Une situation déjà précaire

Dans le district de Mananjary, l’accès à l’eau, à la nourriture et aux services de base était déjà précaire bien avant ces deux catastrophes. « Nous avons identifié environ 20 enfants malnutris dans la commune, explique la sage-femme. Faute de traitement disponible, nous les avons transférés à Mananjary. Ils doivent marcher plus de trois heures pour atteindre la ville. Nombreux sont ceux qui n’y vont pas car ils pensent que le traitement sera payant ». 

Les difficultés d’accès aux soins ne sont pas récentes dans la région, mais la destruction du centre de santé et la détérioration de la route principale ne font qu’isoler davantage Mahatsara Iefaka. Logistiquement, les ONG peinent à s’y déployer et doivent utiliser tous les moyens de transport disponibles, de la pirogue à la marche à pied, pour s’y rendre et évaluer les besoins. 
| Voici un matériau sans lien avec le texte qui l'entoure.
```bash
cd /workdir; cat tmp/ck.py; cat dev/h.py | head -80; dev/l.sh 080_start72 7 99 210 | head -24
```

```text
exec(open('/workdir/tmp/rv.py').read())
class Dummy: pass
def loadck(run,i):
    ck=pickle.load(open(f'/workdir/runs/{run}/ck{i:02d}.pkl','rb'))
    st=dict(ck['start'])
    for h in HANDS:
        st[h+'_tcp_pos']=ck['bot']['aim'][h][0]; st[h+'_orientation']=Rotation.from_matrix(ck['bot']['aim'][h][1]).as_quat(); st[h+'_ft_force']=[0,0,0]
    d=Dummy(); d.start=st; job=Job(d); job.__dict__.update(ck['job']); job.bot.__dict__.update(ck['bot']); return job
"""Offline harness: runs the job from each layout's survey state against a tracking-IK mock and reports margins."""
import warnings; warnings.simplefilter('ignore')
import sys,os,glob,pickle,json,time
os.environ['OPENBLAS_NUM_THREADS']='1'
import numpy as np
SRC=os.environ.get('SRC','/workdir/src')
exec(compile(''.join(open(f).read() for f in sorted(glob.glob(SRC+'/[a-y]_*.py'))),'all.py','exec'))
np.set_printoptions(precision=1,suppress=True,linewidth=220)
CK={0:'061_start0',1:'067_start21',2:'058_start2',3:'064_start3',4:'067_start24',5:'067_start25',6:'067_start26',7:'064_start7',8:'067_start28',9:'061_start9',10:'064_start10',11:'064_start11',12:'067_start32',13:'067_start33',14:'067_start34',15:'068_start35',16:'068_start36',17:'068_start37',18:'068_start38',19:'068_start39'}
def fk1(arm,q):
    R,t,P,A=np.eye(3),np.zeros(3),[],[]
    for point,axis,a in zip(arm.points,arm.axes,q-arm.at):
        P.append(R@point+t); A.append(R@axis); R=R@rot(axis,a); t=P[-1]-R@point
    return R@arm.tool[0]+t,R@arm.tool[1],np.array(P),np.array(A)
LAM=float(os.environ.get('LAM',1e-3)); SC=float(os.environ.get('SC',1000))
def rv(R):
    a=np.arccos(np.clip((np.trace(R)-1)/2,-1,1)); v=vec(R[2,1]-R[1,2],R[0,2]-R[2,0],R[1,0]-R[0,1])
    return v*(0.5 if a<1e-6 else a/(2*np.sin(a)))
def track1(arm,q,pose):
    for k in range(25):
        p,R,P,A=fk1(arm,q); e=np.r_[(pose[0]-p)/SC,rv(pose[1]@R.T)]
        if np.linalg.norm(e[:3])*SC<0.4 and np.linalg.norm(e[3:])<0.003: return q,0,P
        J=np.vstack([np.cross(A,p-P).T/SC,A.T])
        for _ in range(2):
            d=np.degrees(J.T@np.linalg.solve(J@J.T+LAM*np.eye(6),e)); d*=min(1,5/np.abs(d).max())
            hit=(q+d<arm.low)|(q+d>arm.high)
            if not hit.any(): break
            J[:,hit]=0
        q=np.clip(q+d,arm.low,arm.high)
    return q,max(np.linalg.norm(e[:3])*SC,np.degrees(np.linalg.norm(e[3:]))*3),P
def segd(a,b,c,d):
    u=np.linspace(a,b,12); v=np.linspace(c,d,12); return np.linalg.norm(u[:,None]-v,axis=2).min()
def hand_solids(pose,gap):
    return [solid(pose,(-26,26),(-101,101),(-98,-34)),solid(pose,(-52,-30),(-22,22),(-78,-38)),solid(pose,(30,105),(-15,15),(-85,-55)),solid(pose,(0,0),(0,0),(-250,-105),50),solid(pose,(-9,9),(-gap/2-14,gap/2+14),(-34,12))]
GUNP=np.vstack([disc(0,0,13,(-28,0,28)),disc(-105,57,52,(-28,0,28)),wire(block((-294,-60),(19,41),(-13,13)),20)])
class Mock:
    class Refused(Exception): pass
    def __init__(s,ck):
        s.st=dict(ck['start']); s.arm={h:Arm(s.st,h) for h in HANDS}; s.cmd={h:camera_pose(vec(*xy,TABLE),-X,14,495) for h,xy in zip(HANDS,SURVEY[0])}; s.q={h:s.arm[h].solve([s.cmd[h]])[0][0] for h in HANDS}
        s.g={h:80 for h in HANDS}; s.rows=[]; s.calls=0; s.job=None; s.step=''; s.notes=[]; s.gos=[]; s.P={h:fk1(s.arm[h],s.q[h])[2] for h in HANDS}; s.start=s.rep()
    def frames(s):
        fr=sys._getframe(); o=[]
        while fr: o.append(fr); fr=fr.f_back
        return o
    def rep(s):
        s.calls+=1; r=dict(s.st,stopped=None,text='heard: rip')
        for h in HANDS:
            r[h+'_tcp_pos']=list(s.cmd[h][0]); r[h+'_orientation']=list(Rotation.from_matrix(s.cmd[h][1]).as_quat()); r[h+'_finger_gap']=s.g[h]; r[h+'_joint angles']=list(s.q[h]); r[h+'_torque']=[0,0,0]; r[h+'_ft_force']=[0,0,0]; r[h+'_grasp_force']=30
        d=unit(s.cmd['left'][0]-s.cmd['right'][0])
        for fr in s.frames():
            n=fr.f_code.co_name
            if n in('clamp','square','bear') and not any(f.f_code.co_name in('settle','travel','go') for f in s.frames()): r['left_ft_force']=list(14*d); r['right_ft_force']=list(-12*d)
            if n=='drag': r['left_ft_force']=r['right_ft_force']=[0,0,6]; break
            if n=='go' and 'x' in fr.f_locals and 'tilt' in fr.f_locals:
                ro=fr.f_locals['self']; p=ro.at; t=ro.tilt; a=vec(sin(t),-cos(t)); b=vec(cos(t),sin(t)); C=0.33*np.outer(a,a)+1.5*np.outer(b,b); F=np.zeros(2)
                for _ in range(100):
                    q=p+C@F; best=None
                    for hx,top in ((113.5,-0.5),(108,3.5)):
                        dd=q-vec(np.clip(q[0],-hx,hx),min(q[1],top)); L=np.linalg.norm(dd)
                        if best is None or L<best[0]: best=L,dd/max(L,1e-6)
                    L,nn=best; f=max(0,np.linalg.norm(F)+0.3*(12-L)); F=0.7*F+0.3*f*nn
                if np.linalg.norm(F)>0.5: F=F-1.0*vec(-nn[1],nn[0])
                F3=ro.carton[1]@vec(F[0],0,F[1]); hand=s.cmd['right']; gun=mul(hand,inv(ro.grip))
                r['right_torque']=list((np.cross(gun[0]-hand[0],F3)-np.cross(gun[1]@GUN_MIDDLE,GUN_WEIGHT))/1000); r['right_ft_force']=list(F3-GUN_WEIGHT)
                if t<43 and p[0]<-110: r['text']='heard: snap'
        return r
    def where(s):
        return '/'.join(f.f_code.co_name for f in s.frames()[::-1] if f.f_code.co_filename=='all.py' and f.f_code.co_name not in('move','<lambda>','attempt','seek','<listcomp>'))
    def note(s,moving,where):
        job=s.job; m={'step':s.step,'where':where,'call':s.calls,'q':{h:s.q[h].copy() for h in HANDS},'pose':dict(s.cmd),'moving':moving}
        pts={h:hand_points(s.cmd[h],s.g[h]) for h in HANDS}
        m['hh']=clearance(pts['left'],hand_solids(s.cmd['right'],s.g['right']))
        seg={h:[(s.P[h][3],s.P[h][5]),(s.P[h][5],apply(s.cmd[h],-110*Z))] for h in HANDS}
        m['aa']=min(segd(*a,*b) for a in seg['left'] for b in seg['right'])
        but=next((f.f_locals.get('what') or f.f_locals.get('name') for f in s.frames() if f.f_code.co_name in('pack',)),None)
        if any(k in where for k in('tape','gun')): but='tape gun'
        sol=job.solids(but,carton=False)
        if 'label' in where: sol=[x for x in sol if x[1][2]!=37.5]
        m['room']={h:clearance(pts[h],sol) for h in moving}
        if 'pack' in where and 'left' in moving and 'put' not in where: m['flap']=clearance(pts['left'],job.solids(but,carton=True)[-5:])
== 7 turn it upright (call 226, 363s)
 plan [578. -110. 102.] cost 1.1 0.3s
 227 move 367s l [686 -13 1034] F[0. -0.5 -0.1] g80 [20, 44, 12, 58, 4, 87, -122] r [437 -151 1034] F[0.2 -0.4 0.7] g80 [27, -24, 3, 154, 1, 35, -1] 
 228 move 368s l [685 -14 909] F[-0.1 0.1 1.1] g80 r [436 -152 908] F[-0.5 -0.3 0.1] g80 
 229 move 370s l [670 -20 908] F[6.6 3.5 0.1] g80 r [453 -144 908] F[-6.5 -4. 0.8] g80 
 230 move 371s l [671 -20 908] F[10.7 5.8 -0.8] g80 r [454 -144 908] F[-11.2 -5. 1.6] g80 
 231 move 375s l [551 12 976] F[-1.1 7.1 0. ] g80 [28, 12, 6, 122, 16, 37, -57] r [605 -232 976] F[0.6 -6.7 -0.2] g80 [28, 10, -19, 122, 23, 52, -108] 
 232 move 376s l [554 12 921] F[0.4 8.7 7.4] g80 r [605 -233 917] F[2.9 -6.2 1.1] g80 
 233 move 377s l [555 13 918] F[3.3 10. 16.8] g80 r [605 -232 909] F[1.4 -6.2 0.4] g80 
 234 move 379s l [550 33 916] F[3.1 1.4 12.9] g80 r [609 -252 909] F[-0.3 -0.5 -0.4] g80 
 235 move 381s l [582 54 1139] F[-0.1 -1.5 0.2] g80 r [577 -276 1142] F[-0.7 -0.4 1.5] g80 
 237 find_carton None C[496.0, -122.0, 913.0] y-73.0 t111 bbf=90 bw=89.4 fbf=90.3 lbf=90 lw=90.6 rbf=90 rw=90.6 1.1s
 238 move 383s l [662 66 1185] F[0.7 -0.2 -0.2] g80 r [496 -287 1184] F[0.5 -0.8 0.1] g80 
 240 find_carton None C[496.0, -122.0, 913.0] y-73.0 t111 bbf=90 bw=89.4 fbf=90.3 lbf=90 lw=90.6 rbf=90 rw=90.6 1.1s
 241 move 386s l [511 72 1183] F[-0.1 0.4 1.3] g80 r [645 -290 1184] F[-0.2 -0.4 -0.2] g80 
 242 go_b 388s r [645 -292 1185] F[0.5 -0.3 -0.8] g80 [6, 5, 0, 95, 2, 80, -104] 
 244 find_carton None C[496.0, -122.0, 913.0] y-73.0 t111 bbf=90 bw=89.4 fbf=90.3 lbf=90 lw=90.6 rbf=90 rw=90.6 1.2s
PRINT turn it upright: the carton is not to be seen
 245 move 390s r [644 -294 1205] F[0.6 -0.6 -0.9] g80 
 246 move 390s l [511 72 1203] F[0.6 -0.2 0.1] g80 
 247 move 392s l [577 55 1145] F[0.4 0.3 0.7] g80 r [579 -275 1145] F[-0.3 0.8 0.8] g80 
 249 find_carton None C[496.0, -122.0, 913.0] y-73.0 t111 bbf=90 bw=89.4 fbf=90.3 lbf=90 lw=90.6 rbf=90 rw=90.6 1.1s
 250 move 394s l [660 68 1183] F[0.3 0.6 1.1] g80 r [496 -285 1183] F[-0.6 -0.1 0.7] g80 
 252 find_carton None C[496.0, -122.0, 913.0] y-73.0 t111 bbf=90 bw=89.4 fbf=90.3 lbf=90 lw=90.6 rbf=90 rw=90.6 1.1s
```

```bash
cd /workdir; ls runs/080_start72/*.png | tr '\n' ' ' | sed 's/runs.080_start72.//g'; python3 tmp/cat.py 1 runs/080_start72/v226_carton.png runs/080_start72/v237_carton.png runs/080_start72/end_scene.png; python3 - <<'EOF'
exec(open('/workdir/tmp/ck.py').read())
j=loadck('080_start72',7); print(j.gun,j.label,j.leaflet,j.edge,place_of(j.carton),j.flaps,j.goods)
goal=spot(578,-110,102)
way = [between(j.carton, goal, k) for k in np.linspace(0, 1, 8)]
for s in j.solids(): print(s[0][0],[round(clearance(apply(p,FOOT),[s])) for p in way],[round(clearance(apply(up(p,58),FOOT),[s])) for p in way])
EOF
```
D’autres zones plus reculées sont encore privées de toute assistance humanitaire et les télécommunications sont toujours défaillantes dans de nombreux endroits. Les équipes ont réalisé plus de 250 consultations dans les zones rurales du district de Mananjary depuis le début de leur intervention, auxquelles s’ajoutent plus de cent consultations quotidiennes dans les tentes montées par MSF à l’hôpital public de Mananjary, détruit par le cyclone Batsirai.